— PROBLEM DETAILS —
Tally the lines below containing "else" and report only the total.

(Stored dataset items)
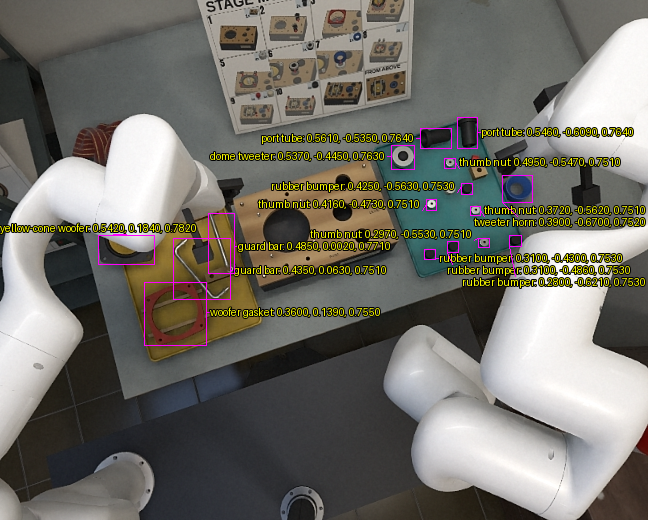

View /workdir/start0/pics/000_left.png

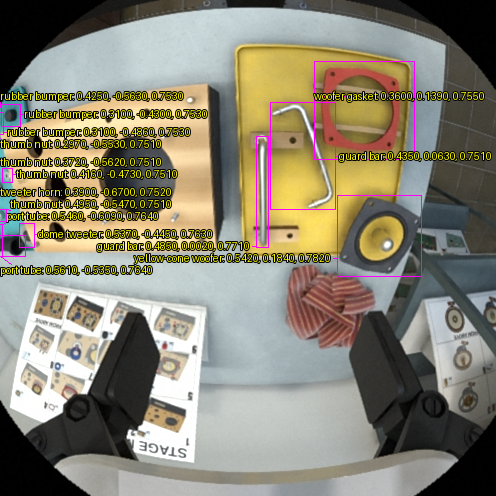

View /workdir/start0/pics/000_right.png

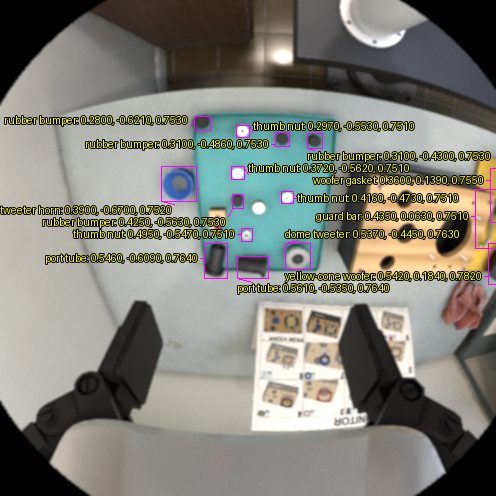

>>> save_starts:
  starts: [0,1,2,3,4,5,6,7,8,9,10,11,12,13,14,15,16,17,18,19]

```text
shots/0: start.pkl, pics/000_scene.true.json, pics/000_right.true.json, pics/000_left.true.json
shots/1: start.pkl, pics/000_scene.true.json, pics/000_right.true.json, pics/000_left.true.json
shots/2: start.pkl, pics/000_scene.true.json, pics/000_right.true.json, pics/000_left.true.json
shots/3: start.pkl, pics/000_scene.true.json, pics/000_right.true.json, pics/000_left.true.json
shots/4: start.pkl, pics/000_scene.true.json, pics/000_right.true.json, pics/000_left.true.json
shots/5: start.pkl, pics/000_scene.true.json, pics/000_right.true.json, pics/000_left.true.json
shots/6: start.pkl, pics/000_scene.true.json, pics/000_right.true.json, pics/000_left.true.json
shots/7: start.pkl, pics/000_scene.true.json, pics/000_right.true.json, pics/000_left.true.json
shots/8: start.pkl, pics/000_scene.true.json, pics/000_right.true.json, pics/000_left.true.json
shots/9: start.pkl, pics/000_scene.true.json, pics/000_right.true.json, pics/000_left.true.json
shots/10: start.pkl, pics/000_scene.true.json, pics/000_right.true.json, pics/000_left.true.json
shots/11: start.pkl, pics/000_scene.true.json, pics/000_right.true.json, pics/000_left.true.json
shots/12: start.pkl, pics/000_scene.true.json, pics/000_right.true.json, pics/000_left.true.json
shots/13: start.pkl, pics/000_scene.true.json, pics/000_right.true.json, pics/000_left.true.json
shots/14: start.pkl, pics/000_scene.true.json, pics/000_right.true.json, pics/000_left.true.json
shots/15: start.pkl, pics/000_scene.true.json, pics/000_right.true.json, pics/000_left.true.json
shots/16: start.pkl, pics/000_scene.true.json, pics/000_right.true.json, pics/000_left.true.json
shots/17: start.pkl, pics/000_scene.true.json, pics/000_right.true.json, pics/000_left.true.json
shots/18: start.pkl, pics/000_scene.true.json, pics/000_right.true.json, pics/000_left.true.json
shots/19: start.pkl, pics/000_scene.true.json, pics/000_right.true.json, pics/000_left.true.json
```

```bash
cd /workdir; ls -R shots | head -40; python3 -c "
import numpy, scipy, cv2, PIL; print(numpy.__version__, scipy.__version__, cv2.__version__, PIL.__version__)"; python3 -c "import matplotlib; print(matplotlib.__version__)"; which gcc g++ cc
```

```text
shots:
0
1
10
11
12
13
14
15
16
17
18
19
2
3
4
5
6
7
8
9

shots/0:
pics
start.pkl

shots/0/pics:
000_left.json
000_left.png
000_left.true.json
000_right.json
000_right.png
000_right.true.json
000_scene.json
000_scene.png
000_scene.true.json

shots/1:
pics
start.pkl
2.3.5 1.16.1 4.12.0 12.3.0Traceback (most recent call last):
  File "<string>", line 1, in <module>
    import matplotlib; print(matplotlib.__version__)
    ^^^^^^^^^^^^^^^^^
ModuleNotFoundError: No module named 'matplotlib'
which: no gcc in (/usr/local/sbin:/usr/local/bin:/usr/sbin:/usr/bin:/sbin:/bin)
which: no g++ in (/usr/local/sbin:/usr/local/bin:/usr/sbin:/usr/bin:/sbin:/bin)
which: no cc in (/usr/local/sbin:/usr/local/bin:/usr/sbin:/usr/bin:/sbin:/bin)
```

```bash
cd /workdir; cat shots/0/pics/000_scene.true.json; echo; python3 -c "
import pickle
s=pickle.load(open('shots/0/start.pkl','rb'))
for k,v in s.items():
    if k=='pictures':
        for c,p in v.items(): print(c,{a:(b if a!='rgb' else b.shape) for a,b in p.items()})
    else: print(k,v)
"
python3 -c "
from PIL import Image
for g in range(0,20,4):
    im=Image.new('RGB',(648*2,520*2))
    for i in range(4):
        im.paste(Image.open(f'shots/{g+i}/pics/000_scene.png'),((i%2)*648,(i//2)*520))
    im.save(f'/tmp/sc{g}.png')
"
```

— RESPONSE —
2